Quelles sont les causes d’une mauvaise flexion des doigts?

Une inflammation au niveau des tendons est responsable de la mauvaise flexion des doigts. Lorsqu’il est négligé, ce mal peut s’aggraver et se compliquer. C’est pourquoi il est préférable de commencer le traitement aussitôt qu’on l’a détecté. Quelles peuvent être les causes d’une mauvaise flexion des doigts ? Je vous invite à lire cet article.

Une mauvaise flexion de doigt, qu’est-ce que c’est ?

Connue sous le nom de syndrome du canal carpien, la mauvaise flexion des doigts est une affection détectée au niveau de la main. Cela est dû à une compression du nerf médian situé dans le poignet. L’anatomie du poignet laisse entrevoir un canal, très étroit, à travers lequel passe ce nerf ainsi que des tendons fléchisseurs des doigts. Du fait de son exiguïté, une simple inflammation suffit à compresser le nerf médian. Cette situation aura pour conséquence une perturbation au niveau de l’influx nerveux, ce qui va affecter la mobilité des doigts.

Quelles sont les causes du syndrome du canal carpien ?

L’action conjuguée des muscles et des tendons est à l’origine de la flexion du poignet et du mouvement des doigts. Le fonctionnement des tendons est assuré par certaines cellules à l’intérieur d’une gaine. Ces cellules, situées sur la paroi interne de la gaine, produisent un liquide nécessaire à la lubrification de ces tendons. Des mouvements répétitifs de la main peuvent affecter le système de lubrification des tendons. Cette situation va provoquer un frottement du tendon sur la gaine, ce qui entraîne une inflammation et une enflure du tendon. Comme le tendon est volumineux, il va exercer une pression sur le nerf médian dans le canal carpien, ce qui empêche le tendon de bouger facilement.

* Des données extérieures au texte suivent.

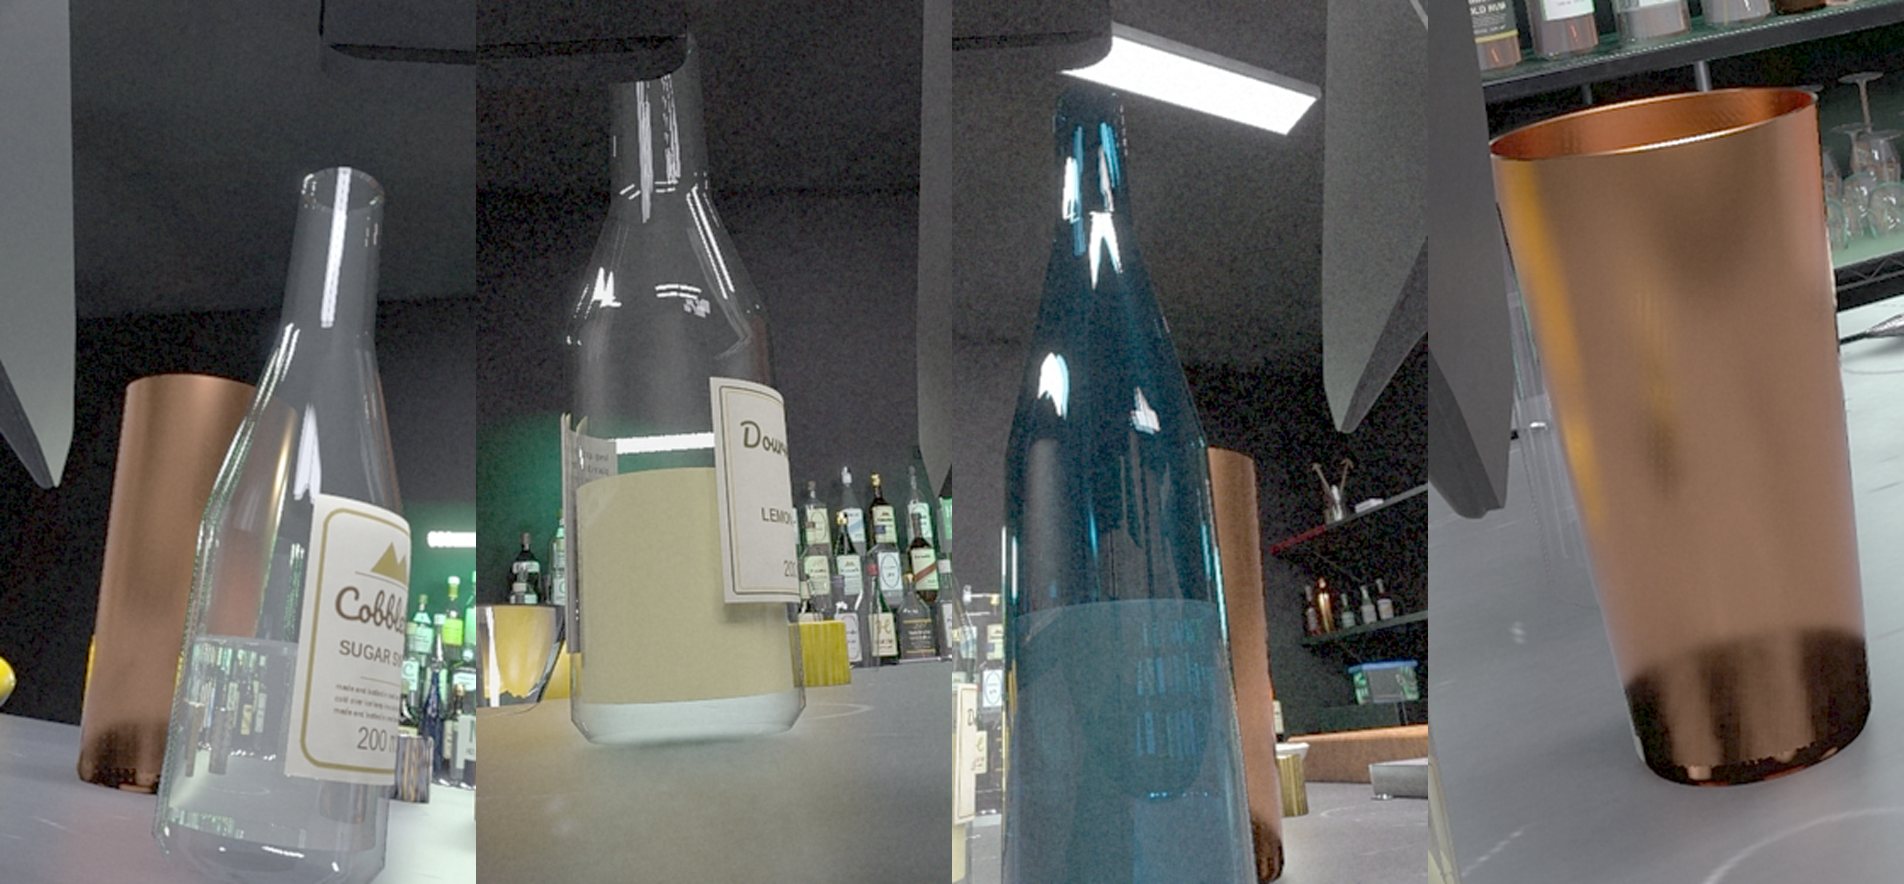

Les facteurs favorisant le syndrome du canal carpien

Plusieurs facteurs peuvent être liés au syndrome du canal carpien. C’est le cas de certains métiers impliquant des mouvements répétitifs. Les caissières, coiffeuses, couturières… sont plus exposées à cette pathologie. Les professionnels qui utilisent fréquemment des outils à main vibratoires peuvent aussi être atteints du syndrome du canal carpien.

Il a été aussi révélé que le stress ainsi que d’autres facteurs psychosociaux peuvent aussi être responsables de l’apparition de ce syndrome.

En outre, certaines maladies peuvent aussi déclencher le syndrome du canal carpien. On pense notamment aux maladies telles que l’arthrite, le diabète, l’hypothyroïdie, les tumeurs des gaines tendineuses, la ménopause…

Ces pathologies ont une incidence directe sur le nerf carpien. En effet, elles provoquent une pression sur le nerf médian en augmentant le volume du contenu du canal carpien.

Quels sont les symptômes du syndrome du canal carpien ?

Le syndrome du canal carpien s’identifie par certains signes comme les picotements au niveau des doigts ainsi que des douleurs ressenties par le sujet pendant la nuit. En raison de cette douleur, le malade a du mal à s’endormir. En gardant la main pendue, ou en la secouant, le patient peut ressentir un soulagement. De même un massage de la main malade peut calmer un tant soit peu la douleur. Il faut noter que la douleur peut s’étendre de la main au bras, mais aussi à l’épaule. Lorsque le mal atteint un stade avancé, le sujet peut ressentir des engourdissements ainsi qu’une diminution de la sensibilité. À cela, il faut ajouter que la main perd de sa fermeté avec la difficulté à pincer ou à saisir des objets. Dans certains cas, la transpiration peut baisser, ce qui entraîne un assèchement de la peau de la main.

Comment traite-t-on le syndrome du canal carpien ?

Si vous notez l’apparition de ces symptômes, je vous conseille de consulter un spécialiste en cas de douleur à la main. Lorsque les symptômes apparaissent à un stade moins avancé, le malade est souvent mis au repos. Des anti-inflammatoires ou le port d’une attelle peuvent être suggérés par le médecin soignant. Le port d’une attelle n’autorise pas le malade à reprendre ses activités.

Lorsque le mal atteint un stade élevé, le médecin peut alors avoir recours à un traitement chirurgical. Je tiens à souligner que le traitement chirurgical ne garantit pas la guérison totale de la maladie. Même après l’intervention chirurgicale, il est possible de s’attendre à une réapparition des symptômes.